COLUMBUS, Ind. — Preliminary used Class 8 volumes (same dealer sales) increased 21% month over month in February, according to the latest release of the State of the Industry: U.S. Classes 3-8 Used Trucks published by ACT Research. Longer-term, volumes also rose by double digits, up 24% year over year and 12% year to date. Other data released in ACT’s preliminary report included month-over-month comparisons for February 2020, which showed that average prices, miles and age of used Class 8 trucks all dropped, down 3%, 2% and 4%, respectively. ACT’s Classes 3-8 Used Truck Report provides data on used trucks’ average selling price, miles and age based on a sample of industry data. In addition, the report provides the average selling price for top-selling Class 8 models for each of the major truck OEMs — Freightliner (Daimler) Kenworth and Peterbilt (Paccar); International (Navistar); and Volvo and Mack (Volvo). This report is used by those throughout the industry, including commercial vehicle dealers to gain a better understanding of the used-truck market, especially as it relates to changes in near-term performance.
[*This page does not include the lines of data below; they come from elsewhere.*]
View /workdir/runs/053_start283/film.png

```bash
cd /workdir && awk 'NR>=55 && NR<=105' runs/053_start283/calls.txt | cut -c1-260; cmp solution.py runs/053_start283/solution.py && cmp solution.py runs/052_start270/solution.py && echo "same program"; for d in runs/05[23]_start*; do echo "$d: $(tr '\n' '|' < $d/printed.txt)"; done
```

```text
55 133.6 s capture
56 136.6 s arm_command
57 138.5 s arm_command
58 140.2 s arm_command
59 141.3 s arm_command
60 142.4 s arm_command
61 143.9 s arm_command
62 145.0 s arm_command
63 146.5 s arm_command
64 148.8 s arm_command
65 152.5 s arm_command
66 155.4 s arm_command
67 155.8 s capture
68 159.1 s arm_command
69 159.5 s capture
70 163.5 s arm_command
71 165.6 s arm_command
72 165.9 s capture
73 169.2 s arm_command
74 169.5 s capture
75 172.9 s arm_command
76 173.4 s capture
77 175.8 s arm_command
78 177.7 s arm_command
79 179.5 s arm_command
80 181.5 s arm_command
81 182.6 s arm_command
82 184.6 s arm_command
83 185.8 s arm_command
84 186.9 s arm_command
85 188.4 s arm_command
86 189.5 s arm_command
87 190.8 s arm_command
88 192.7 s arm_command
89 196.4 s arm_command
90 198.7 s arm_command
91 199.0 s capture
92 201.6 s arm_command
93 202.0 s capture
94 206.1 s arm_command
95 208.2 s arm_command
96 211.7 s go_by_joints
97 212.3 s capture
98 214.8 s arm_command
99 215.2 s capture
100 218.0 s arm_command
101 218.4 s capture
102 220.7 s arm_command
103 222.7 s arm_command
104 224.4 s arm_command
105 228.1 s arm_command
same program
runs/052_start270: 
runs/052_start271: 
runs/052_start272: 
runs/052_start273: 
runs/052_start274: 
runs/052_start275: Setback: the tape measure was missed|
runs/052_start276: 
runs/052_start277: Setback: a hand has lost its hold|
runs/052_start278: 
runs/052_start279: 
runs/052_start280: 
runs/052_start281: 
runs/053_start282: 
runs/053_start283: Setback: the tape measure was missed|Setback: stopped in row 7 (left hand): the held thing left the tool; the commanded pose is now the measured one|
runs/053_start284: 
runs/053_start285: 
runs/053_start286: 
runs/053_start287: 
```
According to Steve Tam, vice president at ACT Research, “Although same dealer sales rose 21% from January, it is important to keep in mind that most of February’s activity was likely unaffected by COVID-19. Seasonality accounts for about half of the sequential increase, and the catalyst for the remainder of the gain is elusive, but may be the result of the continued drop in prices.” Commenting on the impact of COVID-19 to this market, Tam noted, “The recent cancelation of events, ranging from public school and university classes to college and professional sporting events to industry trade shows, is expected to have a chilling effect on the economy and by extension, the truck industry. Besides washing your hands, the best advice is to closely monitor this incredibly fluid situation.”